From the Editor
Lessons Learned
harles Kettering said that “99 percent of success is built on failure.” The Loudonville, Ohio, engineer considered failure a close friend and an important teacher. Kettering’s “failures” led him to invent the electric self-starter for the automobile. He helped to develop the first cash register and was instrumental in developing quick-drying automobile paints and finishes, the variable-speed transmission and the refrigerant Freon.
As an Ohio native, I’m a little biased when it comes to the Buckeye state’s long history of individuals who pioneered technology that changed the way people lived. Not far from where I live, Orville and Wilbur Wright made history at Huffman Prairie when they achieved the first sustained flight. Thomas Edison, another Ohioan, invented the first vacuum bulb with metal filaments for practical lighting, the movie camera and the first alkaline storage battery. Granville Woods, self-taught, worked his way up in the rail industry and is credited with 35 patents for electrical and mechanical devices that made significant improvements to the railroad system. Neil Armstrong, born in Wapakoneta, Ohio, was the first man to walk on the moon.

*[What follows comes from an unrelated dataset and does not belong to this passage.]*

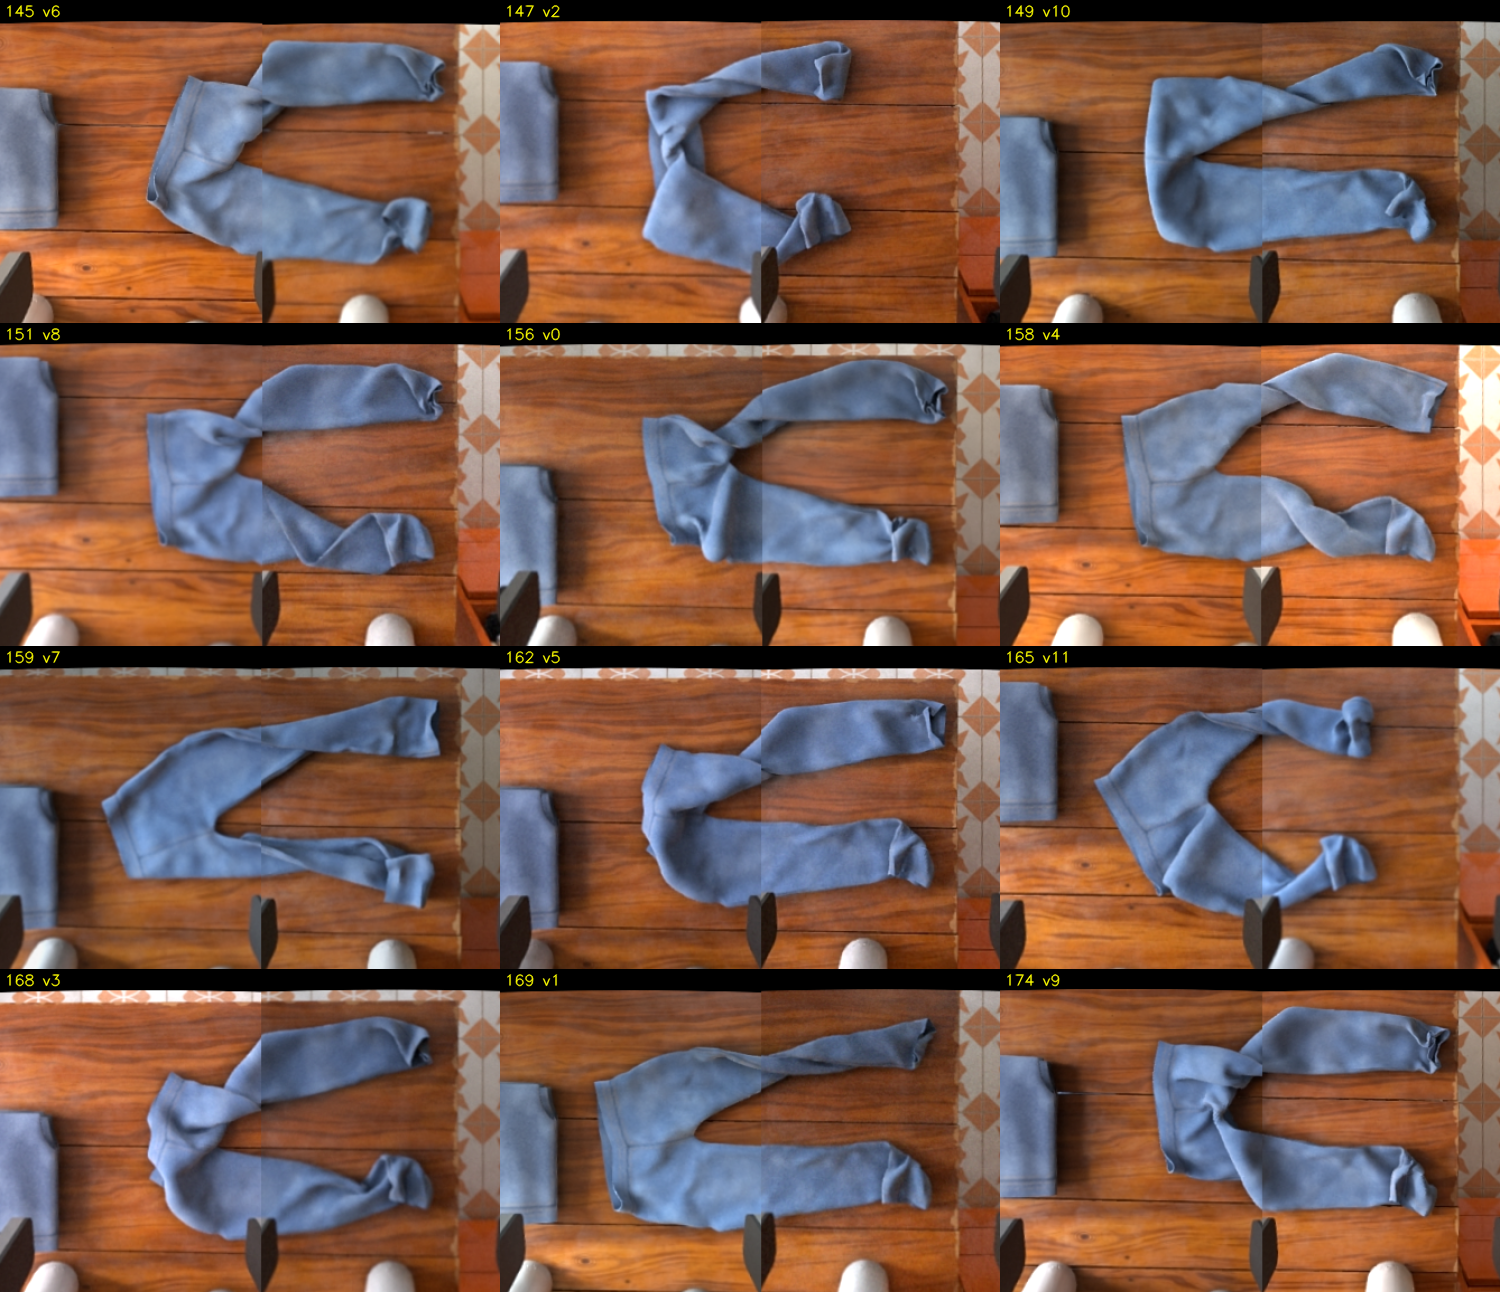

I was exposed to that intrepid spirit at home, as well. My mother grew up in the Appalachian foothills of Virginia. Her family relied on the land for their food. My grandfather worked with his hands, as a blacksmith and furniture maker. During World War II, employment at Wright Field [now Wright-Patterson Air Force Base] grew to 50,000 and from 30 buildings to 300. Wright Field established the first modern paved runways for the Air Corps. The activity and the chance for a better life drew my grandparents from the mountain to Dayton, Ohio.
If someone didn’t have what they needed, they figured out a way to make it. Ingenuity and a can-do attitude helped individuals and communities power through tough times. These characteristics also contributed to shaping the mainstays of manufacturing.
This month FFJournal introduces readers to three men: Dr. Don McNeeley, Ken Kaufmann Jr. and Scott Schrinner. They talk candidly about the challenges they face on a daily basis and offer perspective on some possible fixes to an infrastructure that has collapsed. After talking with each of them, I was reminded again of our roots.
I was also reminded of Charles Kettering’s words: “An inventor is simply a fellow who doesn’t take his education too seriously. You see, from the time a person is 6 years old until he graduates from college, he has to take three or four examinations a year. If he flunks once, he is out. But an inventor is almost always failing. He tries and fails maybe a thousand times. If he succeeds once, then he’s in. These two things are diametrically opposite. The biggest job we have is to teach a newly hired employee how to fail intelligently. We have to train him to experiment over and over and to keep on trying and failing until he learns what will work.”
From what we’ve experienced over the last couple years, maybe we can learn what will work.